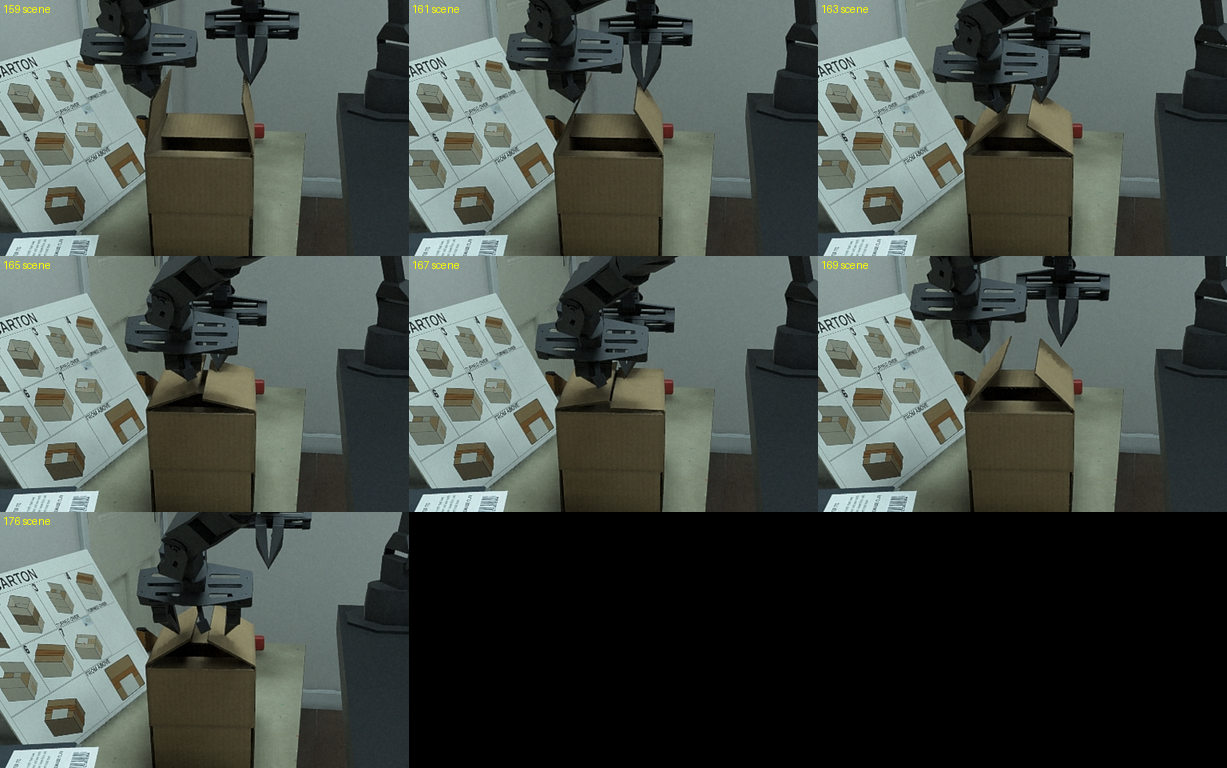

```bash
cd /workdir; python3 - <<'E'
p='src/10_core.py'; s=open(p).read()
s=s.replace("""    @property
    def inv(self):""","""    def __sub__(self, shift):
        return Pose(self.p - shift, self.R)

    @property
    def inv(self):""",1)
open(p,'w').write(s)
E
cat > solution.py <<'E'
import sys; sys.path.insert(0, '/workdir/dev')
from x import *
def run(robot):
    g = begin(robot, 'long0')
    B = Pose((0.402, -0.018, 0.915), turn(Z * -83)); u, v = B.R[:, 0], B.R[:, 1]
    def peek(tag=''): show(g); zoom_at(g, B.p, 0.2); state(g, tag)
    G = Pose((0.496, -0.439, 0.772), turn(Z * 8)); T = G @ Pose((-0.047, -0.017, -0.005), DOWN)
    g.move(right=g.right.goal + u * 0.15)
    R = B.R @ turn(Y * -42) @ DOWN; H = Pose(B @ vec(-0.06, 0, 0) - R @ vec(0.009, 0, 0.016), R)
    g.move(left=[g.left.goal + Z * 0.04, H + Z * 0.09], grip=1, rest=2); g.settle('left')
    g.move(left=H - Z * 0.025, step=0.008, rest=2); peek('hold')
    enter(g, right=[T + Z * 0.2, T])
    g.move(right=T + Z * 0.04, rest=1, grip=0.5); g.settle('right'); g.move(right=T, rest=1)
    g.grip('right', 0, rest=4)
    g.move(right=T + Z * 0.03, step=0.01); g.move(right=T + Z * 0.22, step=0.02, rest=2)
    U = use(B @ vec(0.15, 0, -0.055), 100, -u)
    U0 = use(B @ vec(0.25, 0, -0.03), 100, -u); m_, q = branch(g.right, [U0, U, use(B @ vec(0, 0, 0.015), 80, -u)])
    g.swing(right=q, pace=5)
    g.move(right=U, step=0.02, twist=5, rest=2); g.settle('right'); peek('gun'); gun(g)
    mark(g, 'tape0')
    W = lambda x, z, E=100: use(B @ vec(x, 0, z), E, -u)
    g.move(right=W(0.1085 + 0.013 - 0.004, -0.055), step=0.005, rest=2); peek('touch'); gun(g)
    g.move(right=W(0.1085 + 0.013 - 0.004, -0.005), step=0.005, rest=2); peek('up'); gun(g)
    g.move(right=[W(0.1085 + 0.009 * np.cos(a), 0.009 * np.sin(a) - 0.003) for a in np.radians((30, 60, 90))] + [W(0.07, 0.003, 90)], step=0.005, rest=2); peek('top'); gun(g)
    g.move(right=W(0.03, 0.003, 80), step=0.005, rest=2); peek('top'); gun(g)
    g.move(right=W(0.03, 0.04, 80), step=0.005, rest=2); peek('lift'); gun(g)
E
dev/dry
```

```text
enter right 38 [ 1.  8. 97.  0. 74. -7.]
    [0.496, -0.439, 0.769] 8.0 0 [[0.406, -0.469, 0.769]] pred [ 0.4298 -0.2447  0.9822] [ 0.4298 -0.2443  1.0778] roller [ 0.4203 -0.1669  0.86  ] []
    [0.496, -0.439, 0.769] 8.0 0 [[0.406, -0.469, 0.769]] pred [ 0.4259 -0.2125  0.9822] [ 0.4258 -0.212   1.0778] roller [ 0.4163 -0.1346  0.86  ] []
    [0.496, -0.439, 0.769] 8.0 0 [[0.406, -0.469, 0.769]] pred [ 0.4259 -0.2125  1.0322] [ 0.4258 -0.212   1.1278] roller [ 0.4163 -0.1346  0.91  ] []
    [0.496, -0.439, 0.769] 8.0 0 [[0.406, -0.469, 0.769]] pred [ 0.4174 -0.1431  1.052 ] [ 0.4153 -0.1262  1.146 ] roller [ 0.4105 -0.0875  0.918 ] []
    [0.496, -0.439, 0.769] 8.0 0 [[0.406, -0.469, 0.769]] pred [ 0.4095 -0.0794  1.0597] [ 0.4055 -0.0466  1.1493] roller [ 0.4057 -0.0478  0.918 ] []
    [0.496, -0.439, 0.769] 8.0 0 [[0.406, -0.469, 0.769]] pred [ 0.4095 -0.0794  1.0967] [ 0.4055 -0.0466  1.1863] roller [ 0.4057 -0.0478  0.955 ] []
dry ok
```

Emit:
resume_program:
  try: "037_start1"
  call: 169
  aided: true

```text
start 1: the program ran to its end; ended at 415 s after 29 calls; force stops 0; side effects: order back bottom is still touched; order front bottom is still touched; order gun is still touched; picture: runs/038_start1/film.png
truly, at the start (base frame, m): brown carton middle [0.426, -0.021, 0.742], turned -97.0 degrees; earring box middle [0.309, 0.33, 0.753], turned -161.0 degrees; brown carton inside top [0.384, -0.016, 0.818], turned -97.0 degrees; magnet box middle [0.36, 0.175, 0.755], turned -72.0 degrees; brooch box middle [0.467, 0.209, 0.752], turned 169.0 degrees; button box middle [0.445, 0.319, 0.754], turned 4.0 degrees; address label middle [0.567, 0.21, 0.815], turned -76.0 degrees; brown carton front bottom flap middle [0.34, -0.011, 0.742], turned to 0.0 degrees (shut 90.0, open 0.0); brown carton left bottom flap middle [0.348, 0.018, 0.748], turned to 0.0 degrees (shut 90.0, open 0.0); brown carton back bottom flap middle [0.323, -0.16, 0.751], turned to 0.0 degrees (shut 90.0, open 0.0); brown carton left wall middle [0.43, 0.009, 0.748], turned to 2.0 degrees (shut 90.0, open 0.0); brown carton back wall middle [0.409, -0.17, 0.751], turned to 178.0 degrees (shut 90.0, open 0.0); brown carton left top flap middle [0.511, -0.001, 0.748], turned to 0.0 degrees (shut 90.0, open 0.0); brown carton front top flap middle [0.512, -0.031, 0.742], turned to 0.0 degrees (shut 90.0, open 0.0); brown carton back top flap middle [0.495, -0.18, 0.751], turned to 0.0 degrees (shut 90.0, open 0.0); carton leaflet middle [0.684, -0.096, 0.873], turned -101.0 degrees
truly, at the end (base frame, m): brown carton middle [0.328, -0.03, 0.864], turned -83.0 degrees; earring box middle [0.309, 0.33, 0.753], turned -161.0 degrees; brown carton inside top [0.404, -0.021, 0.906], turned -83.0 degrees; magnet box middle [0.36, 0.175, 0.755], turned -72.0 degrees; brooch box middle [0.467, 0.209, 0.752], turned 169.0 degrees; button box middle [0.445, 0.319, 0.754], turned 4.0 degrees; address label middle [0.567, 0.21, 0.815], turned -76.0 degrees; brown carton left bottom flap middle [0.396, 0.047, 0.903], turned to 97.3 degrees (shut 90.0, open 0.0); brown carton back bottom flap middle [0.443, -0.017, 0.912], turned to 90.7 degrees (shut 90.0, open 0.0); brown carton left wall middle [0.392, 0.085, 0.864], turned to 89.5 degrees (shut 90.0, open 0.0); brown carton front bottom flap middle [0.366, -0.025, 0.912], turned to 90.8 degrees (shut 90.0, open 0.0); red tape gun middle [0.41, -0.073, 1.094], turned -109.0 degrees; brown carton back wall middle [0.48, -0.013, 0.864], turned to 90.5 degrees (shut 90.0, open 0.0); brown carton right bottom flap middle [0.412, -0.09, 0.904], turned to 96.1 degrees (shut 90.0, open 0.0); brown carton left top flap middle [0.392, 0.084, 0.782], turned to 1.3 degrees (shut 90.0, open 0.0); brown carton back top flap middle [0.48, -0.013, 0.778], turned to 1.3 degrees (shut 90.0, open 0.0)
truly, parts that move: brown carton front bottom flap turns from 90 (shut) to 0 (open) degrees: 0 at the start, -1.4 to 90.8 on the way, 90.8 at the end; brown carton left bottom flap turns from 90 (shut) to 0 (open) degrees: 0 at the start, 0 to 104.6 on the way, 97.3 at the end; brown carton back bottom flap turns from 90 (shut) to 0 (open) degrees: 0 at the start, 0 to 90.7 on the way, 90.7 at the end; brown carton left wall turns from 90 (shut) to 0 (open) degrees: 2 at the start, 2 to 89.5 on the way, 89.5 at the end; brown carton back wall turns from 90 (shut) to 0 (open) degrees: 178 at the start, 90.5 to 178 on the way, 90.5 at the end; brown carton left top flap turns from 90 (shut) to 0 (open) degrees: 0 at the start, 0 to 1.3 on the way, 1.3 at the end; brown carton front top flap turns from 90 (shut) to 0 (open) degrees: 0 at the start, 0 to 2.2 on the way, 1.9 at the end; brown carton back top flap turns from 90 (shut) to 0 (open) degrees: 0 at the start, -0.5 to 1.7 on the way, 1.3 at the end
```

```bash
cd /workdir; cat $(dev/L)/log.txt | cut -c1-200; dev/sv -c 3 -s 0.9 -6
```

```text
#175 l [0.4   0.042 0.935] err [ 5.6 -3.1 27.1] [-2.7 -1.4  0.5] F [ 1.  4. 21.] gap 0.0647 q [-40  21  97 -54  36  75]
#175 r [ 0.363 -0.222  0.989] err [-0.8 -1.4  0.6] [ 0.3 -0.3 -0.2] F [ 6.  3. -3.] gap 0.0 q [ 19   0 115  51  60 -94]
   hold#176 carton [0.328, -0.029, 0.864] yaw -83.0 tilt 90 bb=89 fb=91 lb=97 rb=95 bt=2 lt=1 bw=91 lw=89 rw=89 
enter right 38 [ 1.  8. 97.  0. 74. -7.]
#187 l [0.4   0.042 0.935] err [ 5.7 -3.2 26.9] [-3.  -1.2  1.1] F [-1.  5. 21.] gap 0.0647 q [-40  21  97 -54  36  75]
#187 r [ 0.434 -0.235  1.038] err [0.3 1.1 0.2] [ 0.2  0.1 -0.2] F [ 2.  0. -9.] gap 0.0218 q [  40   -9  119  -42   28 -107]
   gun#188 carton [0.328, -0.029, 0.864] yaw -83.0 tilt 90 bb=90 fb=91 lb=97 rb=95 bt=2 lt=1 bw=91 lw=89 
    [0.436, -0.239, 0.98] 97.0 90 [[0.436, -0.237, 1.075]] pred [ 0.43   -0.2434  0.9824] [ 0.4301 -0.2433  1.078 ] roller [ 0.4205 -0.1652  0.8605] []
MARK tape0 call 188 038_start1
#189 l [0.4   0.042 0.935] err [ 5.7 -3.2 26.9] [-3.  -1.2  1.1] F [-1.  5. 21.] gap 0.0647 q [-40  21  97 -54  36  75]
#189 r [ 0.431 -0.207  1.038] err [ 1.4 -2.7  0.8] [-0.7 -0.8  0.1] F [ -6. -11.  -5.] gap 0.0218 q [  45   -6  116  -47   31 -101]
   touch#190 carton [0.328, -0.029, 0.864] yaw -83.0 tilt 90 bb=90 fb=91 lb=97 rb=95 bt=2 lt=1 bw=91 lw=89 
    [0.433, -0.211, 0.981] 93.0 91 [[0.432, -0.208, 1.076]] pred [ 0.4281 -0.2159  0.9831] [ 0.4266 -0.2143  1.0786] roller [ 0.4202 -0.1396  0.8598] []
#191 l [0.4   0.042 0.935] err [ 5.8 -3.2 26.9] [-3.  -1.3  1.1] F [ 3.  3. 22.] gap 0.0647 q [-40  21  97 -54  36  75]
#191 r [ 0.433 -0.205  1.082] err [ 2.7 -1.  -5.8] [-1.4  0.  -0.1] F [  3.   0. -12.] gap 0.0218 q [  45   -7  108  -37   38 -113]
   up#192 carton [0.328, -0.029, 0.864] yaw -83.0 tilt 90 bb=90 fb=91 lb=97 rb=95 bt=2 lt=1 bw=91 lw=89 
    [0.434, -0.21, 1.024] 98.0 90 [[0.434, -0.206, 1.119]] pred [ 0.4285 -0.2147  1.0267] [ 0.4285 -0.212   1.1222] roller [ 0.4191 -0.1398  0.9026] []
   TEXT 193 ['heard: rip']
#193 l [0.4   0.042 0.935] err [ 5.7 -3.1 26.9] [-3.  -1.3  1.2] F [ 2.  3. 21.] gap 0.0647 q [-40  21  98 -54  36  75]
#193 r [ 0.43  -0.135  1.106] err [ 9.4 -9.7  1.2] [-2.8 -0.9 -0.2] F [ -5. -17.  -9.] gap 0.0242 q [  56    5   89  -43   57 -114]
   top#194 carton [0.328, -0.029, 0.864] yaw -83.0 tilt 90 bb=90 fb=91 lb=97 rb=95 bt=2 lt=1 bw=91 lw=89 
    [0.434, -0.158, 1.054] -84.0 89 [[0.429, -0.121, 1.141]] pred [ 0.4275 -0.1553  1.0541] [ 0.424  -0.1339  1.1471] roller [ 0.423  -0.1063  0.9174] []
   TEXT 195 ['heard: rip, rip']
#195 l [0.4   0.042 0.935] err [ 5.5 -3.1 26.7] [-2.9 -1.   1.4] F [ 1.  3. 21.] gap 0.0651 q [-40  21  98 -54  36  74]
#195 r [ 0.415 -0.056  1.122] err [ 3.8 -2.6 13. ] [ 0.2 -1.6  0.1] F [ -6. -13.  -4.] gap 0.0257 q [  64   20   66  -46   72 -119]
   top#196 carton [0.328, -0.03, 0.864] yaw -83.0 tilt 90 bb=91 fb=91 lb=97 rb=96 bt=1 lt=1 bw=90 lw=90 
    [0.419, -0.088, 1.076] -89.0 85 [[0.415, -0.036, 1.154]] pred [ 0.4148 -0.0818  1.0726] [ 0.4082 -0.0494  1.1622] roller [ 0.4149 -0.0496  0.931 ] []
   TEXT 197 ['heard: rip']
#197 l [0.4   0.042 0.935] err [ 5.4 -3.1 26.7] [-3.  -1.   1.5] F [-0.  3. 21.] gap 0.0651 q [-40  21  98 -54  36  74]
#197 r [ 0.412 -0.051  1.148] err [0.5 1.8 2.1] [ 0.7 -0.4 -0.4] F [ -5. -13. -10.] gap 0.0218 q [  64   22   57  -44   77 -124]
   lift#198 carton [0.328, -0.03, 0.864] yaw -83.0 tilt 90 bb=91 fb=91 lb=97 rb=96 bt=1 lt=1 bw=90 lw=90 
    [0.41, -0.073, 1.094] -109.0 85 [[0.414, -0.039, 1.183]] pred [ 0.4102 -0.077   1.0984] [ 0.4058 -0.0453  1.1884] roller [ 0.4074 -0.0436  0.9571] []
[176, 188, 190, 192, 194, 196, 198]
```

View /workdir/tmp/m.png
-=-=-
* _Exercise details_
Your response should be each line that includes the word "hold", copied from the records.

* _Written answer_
    g.move(left=H - Z * 0.025, step=0.008, rest=2); peek('hold')
   hold#176 carton [0.328, -0.029, 0.864] yaw -83.0 tilt 90 bb=89 fb=91 lb=97 rb=95 bt=2 lt=1 bw=91 lw=89 rw=89 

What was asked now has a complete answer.